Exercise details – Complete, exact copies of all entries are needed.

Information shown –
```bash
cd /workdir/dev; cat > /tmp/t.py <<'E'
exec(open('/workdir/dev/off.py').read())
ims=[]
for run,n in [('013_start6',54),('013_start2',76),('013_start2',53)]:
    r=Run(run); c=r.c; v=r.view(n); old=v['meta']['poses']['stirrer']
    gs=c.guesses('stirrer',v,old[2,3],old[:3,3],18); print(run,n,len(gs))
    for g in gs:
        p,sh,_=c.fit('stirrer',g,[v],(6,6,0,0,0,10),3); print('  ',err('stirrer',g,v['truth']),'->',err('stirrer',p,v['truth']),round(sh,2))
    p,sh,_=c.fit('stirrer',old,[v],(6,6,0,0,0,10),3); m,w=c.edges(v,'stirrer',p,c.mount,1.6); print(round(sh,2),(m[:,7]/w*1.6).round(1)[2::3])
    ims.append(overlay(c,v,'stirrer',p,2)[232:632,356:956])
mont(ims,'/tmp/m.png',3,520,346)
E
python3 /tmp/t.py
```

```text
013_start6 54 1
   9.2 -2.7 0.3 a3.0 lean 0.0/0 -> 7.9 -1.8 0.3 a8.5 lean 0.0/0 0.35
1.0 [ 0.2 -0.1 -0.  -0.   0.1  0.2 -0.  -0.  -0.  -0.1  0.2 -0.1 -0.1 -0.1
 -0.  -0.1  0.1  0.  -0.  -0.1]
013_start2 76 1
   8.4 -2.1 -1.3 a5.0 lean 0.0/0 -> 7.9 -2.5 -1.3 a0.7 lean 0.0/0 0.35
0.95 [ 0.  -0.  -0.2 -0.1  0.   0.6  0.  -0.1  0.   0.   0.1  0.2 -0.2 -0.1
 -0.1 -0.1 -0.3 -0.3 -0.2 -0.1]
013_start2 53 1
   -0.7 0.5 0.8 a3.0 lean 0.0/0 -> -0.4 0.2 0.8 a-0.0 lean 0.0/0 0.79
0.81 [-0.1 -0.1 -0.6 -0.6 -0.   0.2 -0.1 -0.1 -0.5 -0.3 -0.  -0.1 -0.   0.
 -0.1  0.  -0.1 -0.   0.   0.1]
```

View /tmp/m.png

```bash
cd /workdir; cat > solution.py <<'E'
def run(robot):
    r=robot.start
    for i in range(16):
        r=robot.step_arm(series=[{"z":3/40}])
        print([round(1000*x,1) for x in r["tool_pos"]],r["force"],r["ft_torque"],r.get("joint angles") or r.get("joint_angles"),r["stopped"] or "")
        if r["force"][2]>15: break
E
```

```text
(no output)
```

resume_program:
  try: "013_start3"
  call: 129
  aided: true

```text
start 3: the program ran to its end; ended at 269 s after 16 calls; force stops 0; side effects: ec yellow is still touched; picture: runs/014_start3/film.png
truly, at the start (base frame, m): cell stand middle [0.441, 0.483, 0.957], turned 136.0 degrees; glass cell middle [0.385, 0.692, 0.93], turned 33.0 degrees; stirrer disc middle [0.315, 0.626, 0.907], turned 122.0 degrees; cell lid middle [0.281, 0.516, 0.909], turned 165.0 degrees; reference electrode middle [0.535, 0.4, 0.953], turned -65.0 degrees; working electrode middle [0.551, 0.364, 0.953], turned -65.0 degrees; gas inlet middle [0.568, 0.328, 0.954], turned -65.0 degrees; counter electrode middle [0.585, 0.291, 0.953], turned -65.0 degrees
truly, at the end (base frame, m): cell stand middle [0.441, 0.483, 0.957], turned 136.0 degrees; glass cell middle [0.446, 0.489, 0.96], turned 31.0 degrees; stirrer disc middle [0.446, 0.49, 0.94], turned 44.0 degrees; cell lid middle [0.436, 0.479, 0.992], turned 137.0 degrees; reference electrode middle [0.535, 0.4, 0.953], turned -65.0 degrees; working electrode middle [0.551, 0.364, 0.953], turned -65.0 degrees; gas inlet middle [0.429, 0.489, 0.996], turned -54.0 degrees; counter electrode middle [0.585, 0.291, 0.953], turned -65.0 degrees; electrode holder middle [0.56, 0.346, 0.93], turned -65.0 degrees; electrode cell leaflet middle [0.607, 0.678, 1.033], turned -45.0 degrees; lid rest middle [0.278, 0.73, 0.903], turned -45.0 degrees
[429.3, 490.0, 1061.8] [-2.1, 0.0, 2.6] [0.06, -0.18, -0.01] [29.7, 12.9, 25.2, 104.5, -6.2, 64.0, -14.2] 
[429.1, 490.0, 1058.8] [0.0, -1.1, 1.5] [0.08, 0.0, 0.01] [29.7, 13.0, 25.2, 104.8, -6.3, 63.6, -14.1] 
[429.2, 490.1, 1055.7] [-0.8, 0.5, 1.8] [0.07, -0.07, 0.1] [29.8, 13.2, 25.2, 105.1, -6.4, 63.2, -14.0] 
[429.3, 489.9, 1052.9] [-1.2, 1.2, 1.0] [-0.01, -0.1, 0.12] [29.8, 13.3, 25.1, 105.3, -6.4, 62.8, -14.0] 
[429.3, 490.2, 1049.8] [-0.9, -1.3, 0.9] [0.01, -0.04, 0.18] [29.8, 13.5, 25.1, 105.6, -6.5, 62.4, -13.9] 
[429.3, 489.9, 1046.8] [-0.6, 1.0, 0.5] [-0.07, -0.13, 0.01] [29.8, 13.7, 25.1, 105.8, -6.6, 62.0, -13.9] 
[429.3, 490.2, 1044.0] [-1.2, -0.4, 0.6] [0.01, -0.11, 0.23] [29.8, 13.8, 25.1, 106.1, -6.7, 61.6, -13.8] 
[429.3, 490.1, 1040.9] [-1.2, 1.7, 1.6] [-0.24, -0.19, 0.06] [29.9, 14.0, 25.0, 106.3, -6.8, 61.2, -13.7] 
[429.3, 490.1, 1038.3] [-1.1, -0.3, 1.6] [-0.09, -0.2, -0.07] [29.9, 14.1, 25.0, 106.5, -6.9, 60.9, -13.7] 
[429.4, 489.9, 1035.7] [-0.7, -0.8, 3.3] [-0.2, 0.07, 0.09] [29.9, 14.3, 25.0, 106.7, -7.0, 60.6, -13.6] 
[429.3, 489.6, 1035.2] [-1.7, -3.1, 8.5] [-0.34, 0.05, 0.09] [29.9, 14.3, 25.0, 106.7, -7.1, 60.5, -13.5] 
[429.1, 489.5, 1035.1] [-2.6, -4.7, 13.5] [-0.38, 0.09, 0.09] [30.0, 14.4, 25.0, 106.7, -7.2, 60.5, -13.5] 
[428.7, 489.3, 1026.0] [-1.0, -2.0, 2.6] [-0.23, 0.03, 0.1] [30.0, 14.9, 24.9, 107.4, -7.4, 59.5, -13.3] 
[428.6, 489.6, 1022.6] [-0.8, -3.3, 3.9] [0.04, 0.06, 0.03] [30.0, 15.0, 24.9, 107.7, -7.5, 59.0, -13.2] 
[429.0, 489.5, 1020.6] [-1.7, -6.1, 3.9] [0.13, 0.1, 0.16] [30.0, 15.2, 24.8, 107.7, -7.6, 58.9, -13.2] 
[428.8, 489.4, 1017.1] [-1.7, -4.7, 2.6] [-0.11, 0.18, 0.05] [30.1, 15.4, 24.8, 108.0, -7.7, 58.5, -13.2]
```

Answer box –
```bash
cd /workdir/dev; cat > /tmp/t.py <<'E'
exec(open('/workdir/dev/off.py').read())
ims=[]
for run,n in [('013_start6',54),('013_start2',76),('013_start2',53)]:
    r=Run(run); c=r.c; v=r.view(n); old=v['meta']['poses']['stirrer']
    gs=c.guesses('stirrer',v,old[2,3],old[:3,3],18); print(run,n,len(gs))
    for g in gs:
        p,sh,_=c.fit('stirrer',g,[v],(6,6,0,0,0,10),3); print('  ',err('stirrer',g,v['truth']),'->',err('stirrer',p,v['truth']),round(sh,2))
    p,sh,_=c.fit('stirrer',old,[v],(6,6,0,0,0,10),3); m,w=c.edges(v,'stirrer',p,c.mount,1.6); print(round(sh,2),(m[:,7]/w*1.6).round(1)[2::3])
    ims.append(overlay(c,v,'stirrer',p,2)[232:632,356:956])
mont(ims,'/tmp/m.png',3,520,346)
E
python3 /tmp/t.py
```

```text
013_start6 54 1
   9.2 -2.7 0.3 a3.0 lean 0.0/0 -> 7.9 -1.8 0.3 a8.5 lean 0.0/0 0.35
1.0 [ 0.2 -0.1 -0.  -0.   0.1  0.2 -0.  -0.  -0.  -0.1  0.2 -0.1 -0.1 -0.1
 -0.  -0.1  0.1  0.  -0.  -0.1]
013_start2 76 1
   8.4 -2.1 -1.3 a5.0 lean 0.0/0 -> 7.9 -2.5 -1.3 a0.7 lean 0.0/0 0.35
0.95 [ 0.  -0.  -0.2 -0.1  0.   0.6  0.  -0.1  0.   0.   0.1  0.2 -0.2 -0.1
 -0.1 -0.1 -0.3 -0.3 -0.2 -0.1]
013_start2 53 1
   -0.7 0.5 0.8 a3.0 lean 0.0/0 -> -0.4 0.2 0.8 a-0.0 lean 0.0/0 0.79
0.81 [-0.1 -0.1 -0.6 -0.6 -0.   0.2 -0.1 -0.1 -0.5 -0.3 -0.  -0.1 -0.   0.
 -0.1  0.  -0.1 -0.   0.   0.1]
```

View /tmp/m.png

```bash
cd /workdir; cat > solution.py <<'E'
def run(robot):
    r=robot.start
    for i in range(16):
        r=robot.step_arm(series=[{"z":3/40}])
        print([round(1000*x,1) for x in r["tool_pos"]],r["force"],r["ft_torque"],r.get("joint angles") or r.get("joint_angles"),r["stopped"] or "")
        if r["force"][2]>15: break
E
```

```text
(no output)
```

resume_program:
  try: "013_start3"
  call: 129
  aided: true

```text
start 3: the program ran to its end; ended at 269 s after 16 calls; force stops 0; side effects: ec yellow is still touched; picture: runs/014_start3/film.png
truly, at the start (base frame, m): cell stand middle [0.441, 0.483, 0.957], turned 136.0 degrees; glass cell middle [0.385, 0.692, 0.93], turned 33.0 degrees; stirrer disc middle [0.315, 0.626, 0.907], turned 122.0 degrees; cell lid middle [0.281, 0.516, 0.909], turned 165.0 degrees; reference electrode middle [0.535, 0.4, 0.953], turned -65.0 degrees; working electrode middle [0.551, 0.364, 0.953], turned -65.0 degrees; gas inlet middle [0.568, 0.328, 0.954], turned -65.0 degrees; counter electrode middle [0.585, 0.291, 0.953], turned -65.0 degrees
truly, at the end (base frame, m): cell stand middle [0.441, 0.483, 0.957], turned 136.0 degrees; glass cell middle [0.446, 0.489, 0.96], turned 31.0 degrees; stirrer disc middle [0.446, 0.49, 0.94], turned 44.0 degrees; cell lid middle [0.436, 0.479, 0.992], turned 137.0 degrees; reference electrode middle [0.535, 0.4, 0.953], turned -65.0 degrees; working electrode middle [0.551, 0.364, 0.953], turned -65.0 degrees; gas inlet middle [0.429, 0.489, 0.996], turned -54.0 degrees; counter electrode middle [0.585, 0.291, 0.953], turned -65.0 degrees; electrode holder middle [0.56, 0.346, 0.93], turned -65.0 degrees; electrode cell leaflet middle [0.607, 0.678, 1.033], turned -45.0 degrees; lid rest middle [0.278, 0.73, 0.903], turned -45.0 degrees
[429.3, 490.0, 1061.8] [-2.1, 0.0, 2.6] [0.06, -0.18, -0.01] [29.7, 12.9, 25.2, 104.5, -6.2, 64.0, -14.2] 
[429.1, 490.0, 1058.8] [0.0, -1.1, 1.5] [0.08, 0.0, 0.01] [29.7, 13.0, 25.2, 104.8, -6.3, 63.6, -14.1] 
[429.2, 490.1, 1055.7] [-0.8, 0.5, 1.8] [0.07, -0.07, 0.1] [29.8, 13.2, 25.2, 105.1, -6.4, 63.2, -14.0] 
[429.3, 489.9, 1052.9] [-1.2, 1.2, 1.0] [-0.01, -0.1, 0.12] [29.8, 13.3, 25.1, 105.3, -6.4, 62.8, -14.0] 
[429.3, 490.2, 1049.8] [-0.9, -1.3, 0.9] [0.01, -0.04, 0.18] [29.8, 13.5, 25.1, 105.6, -6.5, 62.4, -13.9] 
[429.3, 489.9, 1046.8] [-0.6, 1.0, 0.5] [-0.07, -0.13, 0.01] [29.8, 13.7, 25.1, 105.8, -6.6, 62.0, -13.9] 
[429.3, 490.2, 1044.0] [-1.2, -0.4, 0.6] [0.01, -0.11, 0.23] [29.8, 13.8, 25.1, 106.1, -6.7, 61.6, -13.8] 
[429.3, 490.1, 1040.9] [-1.2, 1.7, 1.6] [-0.24, -0.19, 0.06] [29.9, 14.0, 25.0, 106.3, -6.8, 61.2, -13.7] 
[429.3, 490.1, 1038.3] [-1.1, -0.3, 1.6] [-0.09, -0.2, -0.07] [29.9, 14.1, 25.0, 106.5, -6.9, 60.9, -13.7] 
[429.4, 489.9, 1035.7] [-0.7, -0.8, 3.3] [-0.2, 0.07, 0.09] [29.9, 14.3, 25.0, 106.7, -7.0, 60.6, -13.6] 
[429.3, 489.6, 1035.2] [-1.7, -3.1, 8.5] [-0.34, 0.05, 0.09] [29.9, 14.3, 25.0, 106.7, -7.1, 60.5, -13.5] 
[429.1, 489.5, 1035.1] [-2.6, -4.7, 13.5] [-0.38, 0.09, 0.09] [30.0, 14.4, 25.0, 106.7, -7.2, 60.5, -13.5] 
[428.7, 489.3, 1026.0] [-1.0, -2.0, 2.6] [-0.23, 0.03, 0.1] [30.0, 14.9, 24.9, 107.4, -7.4, 59.5, -13.3] 
[428.6, 489.6, 1022.6] [-0.8, -3.3, 3.9] [0.04, 0.06, 0.03] [30.0, 15.0, 24.9, 107.7, -7.5, 59.0, -13.2] 
[429.0, 489.5, 1020.6] [-1.7, -6.1, 3.9] [0.13, 0.1, 0.16] [30.0, 15.2, 24.8, 107.7, -7.6, 58.9, -13.2] 
[428.8, 489.4, 1017.1] [-1.7, -4.7, 2.6] [-0.11, 0.18, 0.05] [30.1, 15.4, 24.8, 108.0, -7.7, 58.5, -13.2]
```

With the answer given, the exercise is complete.